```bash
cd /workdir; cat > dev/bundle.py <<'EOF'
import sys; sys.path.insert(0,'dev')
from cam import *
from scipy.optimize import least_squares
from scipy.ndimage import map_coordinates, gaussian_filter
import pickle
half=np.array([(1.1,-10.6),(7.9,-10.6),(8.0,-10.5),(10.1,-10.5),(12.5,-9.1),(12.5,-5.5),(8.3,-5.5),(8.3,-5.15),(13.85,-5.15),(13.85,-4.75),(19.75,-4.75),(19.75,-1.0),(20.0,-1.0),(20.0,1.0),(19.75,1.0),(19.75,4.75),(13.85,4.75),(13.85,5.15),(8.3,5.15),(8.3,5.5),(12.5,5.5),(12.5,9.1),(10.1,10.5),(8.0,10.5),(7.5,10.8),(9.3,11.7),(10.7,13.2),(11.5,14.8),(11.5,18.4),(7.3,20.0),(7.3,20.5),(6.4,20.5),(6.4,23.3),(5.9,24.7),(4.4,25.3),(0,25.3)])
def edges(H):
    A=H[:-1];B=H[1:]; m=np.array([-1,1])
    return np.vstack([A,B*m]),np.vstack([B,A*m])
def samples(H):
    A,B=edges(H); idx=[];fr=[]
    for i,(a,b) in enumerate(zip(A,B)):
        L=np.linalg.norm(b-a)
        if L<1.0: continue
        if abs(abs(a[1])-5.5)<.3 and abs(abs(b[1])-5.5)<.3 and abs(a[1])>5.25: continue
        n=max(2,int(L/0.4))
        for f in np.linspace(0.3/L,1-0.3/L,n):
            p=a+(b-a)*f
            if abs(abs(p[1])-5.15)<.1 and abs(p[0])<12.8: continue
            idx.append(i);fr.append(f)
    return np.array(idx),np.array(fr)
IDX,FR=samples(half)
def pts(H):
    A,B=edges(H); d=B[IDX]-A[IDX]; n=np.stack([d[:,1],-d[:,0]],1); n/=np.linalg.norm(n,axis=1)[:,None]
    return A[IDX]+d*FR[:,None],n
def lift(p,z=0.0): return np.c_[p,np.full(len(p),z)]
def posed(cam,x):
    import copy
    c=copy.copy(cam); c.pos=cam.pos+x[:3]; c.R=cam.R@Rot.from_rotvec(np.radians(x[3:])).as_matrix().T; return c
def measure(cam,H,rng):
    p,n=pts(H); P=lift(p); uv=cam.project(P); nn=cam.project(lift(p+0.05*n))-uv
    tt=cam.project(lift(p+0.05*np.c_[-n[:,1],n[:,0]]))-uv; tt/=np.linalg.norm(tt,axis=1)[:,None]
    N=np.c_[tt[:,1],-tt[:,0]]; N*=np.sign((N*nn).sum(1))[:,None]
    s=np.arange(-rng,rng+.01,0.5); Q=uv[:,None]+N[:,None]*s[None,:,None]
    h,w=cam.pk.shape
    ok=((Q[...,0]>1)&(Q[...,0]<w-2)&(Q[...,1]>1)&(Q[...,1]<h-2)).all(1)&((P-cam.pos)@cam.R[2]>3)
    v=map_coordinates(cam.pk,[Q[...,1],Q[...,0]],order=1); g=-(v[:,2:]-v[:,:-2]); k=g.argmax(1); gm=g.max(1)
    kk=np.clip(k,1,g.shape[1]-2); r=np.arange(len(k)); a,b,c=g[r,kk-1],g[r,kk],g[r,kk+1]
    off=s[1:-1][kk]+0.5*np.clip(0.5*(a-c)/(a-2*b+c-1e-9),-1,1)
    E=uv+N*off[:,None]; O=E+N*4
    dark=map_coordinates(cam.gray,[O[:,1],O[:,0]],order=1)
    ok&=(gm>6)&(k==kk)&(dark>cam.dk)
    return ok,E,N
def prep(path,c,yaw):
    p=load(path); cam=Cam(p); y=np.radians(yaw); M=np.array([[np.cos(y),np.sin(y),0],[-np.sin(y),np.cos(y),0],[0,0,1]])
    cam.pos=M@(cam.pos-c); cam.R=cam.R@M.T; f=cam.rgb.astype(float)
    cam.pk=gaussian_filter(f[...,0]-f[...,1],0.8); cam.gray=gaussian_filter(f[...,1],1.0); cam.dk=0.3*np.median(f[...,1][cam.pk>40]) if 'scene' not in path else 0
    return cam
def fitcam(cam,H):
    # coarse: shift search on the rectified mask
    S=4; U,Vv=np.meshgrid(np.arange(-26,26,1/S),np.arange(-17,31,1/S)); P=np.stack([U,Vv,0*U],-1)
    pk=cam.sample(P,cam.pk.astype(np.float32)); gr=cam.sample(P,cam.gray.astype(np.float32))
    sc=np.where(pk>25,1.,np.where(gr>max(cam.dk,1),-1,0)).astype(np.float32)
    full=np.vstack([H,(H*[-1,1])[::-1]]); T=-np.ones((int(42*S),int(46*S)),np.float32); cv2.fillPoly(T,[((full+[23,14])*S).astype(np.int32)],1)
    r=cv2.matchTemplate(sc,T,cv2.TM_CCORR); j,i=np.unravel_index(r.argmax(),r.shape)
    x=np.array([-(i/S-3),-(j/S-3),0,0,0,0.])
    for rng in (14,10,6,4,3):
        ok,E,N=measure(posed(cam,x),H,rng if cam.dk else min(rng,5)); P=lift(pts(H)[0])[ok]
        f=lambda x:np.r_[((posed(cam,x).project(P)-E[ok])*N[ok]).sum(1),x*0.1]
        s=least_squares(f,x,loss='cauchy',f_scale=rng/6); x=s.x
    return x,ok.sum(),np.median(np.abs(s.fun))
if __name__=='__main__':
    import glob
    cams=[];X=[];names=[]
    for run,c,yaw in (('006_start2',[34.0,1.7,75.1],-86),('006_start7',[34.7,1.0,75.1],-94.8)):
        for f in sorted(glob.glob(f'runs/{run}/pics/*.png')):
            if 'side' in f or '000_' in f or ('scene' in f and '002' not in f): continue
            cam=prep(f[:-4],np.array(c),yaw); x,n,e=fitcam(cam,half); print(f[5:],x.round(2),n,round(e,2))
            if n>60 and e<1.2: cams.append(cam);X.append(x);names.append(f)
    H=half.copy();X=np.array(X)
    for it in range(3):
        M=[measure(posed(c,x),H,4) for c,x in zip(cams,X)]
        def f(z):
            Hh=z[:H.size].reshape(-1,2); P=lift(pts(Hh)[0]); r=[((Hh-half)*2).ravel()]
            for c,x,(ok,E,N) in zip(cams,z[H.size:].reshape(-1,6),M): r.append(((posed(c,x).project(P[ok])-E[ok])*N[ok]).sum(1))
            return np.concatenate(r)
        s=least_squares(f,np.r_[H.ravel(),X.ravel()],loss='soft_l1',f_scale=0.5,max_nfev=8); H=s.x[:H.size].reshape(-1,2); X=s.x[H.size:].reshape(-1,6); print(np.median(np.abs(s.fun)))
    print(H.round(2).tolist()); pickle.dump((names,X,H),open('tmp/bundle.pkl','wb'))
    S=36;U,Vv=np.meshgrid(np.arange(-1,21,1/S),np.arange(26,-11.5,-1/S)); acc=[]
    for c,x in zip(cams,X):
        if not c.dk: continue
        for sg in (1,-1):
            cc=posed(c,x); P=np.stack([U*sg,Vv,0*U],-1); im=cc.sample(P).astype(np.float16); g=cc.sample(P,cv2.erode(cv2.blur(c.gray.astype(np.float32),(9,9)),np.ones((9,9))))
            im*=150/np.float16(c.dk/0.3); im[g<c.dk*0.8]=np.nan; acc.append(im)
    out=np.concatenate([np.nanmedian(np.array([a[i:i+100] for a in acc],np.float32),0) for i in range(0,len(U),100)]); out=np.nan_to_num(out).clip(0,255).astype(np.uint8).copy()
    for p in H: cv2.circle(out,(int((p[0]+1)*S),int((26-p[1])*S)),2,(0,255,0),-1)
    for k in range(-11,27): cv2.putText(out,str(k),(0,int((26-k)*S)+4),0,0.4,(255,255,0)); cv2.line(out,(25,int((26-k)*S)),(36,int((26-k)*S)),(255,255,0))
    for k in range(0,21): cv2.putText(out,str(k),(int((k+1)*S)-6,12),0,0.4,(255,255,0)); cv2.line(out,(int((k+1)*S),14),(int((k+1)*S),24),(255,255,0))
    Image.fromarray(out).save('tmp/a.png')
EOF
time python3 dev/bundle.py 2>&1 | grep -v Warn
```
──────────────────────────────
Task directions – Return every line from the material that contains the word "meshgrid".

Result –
    S=4; U,Vv=np.meshgrid(np.arange(-26,26,1/S),np.arange(-17,31,1/S)); P=np.stack([U,Vv,0*U],-1)
    S=36;U,Vv=np.meshgrid(np.arange(-1,21,1/S),np.arange(26,-11.5,-1/S)); acc=[]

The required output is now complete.